English comedy popular in 1940s to 1950s

Fayne and Evans were an English comedy duo who were popular in the late 1940s and 1950s. They were Tony Fayne (born Anthony Terence Alfred Senington; 18 January 1924-30 November 2009) and David Evans (David Frank Evans; 10 March 1922-14 February 1980).

==History==
They were both born in Bristol, and studied together at Bristol Cathedral School. Together, they devised a routine of impersonations, and won a talent contest in 1940, after which they appeared on Jack Payne's BBC radio show, Your Company is Requested. They were called up for military service, and both served in the Fleet Air Arm, but did not meet up again until they were both working as insurance clerks in 1948, and decided to revive their act.

They appeared on Variety Bandbox in 1949, and frequently on the BBC Light Programme from then on. As well as performing their own routines, they acted as comperes on other shows. According to entertainment historian Richard Anthony Baker, "They were fast, they were sophisticated and they were unique. At the start of their act, they asked their audience to imagine two radio sets side
by side. They then performed a sports commentary in complete unison, mimicking well-known sportsmen and commentators with deadly accuracy." In another routine, "speaking in unison, they presented their view of how radio might have sounded in the sixteenth century..". They performed together in the 1951 Royal Variety Performance and the film London Entertains, and supported Judy Garland at her shows at the London Palladium, also in 1951.

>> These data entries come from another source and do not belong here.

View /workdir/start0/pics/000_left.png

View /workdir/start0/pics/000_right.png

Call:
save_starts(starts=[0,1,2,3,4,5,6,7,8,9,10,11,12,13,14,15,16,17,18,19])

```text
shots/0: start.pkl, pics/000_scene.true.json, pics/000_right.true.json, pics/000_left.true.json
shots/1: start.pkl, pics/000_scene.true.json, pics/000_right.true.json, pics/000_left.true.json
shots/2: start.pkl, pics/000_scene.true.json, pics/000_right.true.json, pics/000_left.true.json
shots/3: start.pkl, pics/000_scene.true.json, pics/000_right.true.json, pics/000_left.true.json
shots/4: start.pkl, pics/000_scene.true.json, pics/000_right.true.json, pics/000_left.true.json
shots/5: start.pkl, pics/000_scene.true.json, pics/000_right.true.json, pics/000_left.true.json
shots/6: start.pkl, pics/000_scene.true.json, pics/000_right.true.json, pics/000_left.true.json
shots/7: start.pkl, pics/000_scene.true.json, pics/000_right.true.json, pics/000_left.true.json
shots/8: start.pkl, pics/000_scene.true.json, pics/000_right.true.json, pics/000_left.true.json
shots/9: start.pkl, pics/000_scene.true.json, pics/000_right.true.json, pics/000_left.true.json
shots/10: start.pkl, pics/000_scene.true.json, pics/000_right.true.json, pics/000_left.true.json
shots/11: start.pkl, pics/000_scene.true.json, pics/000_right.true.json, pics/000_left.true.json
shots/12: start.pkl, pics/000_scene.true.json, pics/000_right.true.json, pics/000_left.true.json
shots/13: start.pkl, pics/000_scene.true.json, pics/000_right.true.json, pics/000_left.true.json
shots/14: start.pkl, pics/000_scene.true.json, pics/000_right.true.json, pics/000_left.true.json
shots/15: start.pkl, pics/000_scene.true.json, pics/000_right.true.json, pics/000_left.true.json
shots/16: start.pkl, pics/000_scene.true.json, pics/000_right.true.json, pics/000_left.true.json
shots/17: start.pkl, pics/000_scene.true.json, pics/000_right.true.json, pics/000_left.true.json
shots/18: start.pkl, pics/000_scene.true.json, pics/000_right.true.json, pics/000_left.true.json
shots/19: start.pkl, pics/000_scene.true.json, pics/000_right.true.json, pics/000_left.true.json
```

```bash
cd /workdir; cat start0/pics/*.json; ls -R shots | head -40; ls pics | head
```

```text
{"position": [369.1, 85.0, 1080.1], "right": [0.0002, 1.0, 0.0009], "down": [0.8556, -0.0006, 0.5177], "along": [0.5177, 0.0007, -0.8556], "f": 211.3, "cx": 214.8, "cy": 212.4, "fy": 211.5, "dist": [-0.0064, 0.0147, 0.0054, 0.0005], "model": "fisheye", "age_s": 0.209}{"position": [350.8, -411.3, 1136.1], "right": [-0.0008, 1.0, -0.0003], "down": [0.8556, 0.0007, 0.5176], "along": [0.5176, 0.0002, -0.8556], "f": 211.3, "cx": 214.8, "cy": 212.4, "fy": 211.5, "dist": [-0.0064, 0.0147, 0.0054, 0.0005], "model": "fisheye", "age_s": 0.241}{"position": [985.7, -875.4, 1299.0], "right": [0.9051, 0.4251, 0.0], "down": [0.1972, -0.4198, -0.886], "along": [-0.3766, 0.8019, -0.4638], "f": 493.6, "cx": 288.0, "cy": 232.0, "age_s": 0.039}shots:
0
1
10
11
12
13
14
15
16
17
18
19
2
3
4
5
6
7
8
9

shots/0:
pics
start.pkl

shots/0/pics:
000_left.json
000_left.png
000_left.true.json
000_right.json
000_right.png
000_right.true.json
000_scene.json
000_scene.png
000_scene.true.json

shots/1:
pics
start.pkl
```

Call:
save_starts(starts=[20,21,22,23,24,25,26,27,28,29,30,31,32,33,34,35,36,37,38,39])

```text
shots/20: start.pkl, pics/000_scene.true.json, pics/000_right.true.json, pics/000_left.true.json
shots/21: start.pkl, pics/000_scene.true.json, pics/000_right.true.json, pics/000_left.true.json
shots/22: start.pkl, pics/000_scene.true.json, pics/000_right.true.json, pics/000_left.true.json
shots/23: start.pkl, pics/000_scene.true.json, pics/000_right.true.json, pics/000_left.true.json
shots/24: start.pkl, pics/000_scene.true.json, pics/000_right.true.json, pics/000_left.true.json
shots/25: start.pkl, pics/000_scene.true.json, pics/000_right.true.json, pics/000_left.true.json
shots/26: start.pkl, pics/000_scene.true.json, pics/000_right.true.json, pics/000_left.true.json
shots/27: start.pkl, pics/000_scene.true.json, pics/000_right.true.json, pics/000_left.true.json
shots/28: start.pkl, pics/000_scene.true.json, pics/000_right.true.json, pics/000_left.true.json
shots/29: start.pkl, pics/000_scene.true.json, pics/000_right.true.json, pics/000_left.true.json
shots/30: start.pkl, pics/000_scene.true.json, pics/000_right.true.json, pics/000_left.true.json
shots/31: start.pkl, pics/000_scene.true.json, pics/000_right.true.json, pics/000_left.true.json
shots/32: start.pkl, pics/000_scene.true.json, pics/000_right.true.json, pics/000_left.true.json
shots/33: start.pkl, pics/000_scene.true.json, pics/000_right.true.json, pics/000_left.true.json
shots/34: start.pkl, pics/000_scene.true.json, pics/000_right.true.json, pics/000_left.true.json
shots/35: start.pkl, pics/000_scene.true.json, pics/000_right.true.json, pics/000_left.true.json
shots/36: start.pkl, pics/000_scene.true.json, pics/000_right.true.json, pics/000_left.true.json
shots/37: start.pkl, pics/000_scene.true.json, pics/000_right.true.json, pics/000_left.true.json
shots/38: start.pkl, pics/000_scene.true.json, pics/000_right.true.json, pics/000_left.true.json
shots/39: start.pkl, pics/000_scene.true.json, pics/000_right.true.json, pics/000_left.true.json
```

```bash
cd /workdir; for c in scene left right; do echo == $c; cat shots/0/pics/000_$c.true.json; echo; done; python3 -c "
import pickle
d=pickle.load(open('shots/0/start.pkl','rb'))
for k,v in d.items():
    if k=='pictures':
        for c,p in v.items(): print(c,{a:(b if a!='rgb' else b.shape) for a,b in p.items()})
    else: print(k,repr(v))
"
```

The pair split up in 1958, perhaps as a result of Evans' problems with alcohol. Fayne continued his career in entertainment, joining up with another old school friend, Philip Evans, to make comedy records such as Brit. Inst. (British Institutions Explained) (1961) and Fayne Agayne (1963). He also succeeded Nicholas Parsons as straight man to comedian Arthur Haynes, and then, for twenty years, worked as straight man to Norman Wisdom in succession to Jerry Desmonde.

Evans died in Bristol in 1980, aged 57, after some years of alcoholism. Fayne died in New Milton, Hampshire, in 2009, aged 85.